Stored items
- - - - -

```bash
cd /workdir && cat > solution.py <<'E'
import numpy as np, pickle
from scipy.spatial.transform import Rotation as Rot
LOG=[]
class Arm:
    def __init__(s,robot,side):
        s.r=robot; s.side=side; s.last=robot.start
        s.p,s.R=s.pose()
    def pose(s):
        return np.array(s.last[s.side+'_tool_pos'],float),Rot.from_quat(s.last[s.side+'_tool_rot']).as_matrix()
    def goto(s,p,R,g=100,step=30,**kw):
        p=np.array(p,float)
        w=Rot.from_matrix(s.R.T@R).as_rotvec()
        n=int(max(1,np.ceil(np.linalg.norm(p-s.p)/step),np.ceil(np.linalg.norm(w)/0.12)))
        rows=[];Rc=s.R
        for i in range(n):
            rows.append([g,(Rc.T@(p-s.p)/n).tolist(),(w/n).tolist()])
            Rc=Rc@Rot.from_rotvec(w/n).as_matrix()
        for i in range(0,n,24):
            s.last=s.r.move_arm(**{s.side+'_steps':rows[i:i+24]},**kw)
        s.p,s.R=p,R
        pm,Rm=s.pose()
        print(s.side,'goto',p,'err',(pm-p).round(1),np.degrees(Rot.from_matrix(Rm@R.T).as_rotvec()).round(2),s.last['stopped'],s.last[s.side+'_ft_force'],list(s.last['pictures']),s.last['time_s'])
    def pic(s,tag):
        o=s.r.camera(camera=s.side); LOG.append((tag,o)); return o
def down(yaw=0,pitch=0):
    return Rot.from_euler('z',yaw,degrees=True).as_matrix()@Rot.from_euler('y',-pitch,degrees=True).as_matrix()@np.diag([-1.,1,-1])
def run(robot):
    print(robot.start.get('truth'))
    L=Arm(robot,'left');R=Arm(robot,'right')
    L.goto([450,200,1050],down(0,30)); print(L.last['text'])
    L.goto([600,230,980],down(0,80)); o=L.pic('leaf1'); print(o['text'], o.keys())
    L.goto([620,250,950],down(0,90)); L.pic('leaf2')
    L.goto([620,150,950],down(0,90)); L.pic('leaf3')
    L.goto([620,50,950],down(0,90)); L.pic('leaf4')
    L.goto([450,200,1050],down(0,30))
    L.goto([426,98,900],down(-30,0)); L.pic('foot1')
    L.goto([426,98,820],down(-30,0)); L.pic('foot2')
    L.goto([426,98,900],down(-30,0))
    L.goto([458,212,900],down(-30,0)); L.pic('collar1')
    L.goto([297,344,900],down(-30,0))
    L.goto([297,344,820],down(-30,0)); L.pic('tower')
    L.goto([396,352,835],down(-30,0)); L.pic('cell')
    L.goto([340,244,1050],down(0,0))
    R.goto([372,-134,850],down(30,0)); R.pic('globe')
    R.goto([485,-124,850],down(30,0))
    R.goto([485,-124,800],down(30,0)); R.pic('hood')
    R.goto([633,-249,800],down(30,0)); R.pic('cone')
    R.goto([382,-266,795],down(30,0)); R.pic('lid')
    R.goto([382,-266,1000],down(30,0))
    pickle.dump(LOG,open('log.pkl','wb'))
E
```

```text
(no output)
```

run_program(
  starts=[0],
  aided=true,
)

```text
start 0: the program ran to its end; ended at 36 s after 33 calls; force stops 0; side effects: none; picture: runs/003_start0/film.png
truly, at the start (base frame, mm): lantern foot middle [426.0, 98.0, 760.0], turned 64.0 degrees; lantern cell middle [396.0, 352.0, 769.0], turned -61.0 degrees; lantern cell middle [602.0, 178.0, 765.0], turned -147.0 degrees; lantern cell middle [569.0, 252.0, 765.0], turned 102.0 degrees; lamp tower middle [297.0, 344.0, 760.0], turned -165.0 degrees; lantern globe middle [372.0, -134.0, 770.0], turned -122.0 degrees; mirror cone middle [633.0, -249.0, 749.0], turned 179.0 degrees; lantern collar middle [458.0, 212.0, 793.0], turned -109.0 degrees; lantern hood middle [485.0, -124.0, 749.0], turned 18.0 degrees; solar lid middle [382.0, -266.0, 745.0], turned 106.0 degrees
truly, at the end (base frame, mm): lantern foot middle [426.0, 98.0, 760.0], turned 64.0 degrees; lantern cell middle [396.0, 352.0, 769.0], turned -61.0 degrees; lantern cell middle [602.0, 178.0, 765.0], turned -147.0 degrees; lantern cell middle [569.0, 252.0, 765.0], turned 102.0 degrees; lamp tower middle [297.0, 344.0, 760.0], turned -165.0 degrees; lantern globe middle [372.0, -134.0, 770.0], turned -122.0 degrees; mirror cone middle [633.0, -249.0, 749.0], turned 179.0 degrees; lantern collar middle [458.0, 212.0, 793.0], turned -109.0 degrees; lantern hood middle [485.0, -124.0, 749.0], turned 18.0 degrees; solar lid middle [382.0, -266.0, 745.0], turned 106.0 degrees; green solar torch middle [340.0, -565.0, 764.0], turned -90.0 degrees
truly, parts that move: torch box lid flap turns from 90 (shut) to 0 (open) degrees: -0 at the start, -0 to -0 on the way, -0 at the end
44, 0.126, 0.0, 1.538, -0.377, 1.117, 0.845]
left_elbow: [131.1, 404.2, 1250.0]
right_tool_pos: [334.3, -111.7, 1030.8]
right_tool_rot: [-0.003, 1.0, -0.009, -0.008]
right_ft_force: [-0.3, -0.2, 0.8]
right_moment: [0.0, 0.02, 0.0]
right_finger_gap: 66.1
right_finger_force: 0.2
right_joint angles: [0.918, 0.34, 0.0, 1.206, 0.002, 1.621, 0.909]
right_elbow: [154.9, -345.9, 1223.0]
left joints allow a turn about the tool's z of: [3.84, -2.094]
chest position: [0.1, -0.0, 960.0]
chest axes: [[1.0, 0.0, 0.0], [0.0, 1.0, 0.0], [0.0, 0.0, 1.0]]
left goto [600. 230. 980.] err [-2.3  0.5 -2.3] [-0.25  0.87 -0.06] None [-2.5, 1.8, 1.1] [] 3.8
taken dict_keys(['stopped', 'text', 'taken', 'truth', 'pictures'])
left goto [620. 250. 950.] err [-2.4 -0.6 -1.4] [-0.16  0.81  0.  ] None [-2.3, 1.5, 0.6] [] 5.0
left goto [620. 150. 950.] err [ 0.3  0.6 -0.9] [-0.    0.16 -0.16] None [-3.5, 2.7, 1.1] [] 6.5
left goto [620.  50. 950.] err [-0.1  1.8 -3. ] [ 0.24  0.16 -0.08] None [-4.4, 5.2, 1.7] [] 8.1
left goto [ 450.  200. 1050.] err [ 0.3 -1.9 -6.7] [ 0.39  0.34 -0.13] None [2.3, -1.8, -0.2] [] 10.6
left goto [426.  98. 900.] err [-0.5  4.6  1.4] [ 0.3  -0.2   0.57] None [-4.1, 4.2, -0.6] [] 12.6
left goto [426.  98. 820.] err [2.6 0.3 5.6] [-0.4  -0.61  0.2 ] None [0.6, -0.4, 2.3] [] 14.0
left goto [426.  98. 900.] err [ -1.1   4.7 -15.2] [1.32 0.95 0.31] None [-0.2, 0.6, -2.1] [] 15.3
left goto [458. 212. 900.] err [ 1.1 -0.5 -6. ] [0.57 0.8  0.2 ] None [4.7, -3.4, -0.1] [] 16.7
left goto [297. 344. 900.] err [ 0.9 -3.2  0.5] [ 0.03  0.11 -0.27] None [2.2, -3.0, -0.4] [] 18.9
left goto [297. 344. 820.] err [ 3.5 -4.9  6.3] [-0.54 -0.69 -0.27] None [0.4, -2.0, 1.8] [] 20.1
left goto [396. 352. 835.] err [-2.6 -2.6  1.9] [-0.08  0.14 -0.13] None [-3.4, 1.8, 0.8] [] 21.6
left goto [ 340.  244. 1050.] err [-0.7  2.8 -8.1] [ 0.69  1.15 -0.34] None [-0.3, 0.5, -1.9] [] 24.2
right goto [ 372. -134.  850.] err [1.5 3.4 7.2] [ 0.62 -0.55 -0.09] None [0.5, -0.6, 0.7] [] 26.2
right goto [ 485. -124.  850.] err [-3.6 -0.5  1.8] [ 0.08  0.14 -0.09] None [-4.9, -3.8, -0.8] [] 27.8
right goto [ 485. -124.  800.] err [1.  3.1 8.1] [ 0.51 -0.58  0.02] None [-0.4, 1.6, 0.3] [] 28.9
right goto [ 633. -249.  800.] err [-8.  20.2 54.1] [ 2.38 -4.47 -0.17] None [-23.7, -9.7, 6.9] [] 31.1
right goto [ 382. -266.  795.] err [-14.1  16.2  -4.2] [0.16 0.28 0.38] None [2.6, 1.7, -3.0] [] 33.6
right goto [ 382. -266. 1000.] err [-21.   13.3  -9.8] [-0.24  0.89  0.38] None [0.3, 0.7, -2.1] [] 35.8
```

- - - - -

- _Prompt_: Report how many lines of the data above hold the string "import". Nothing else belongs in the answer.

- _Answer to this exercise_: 2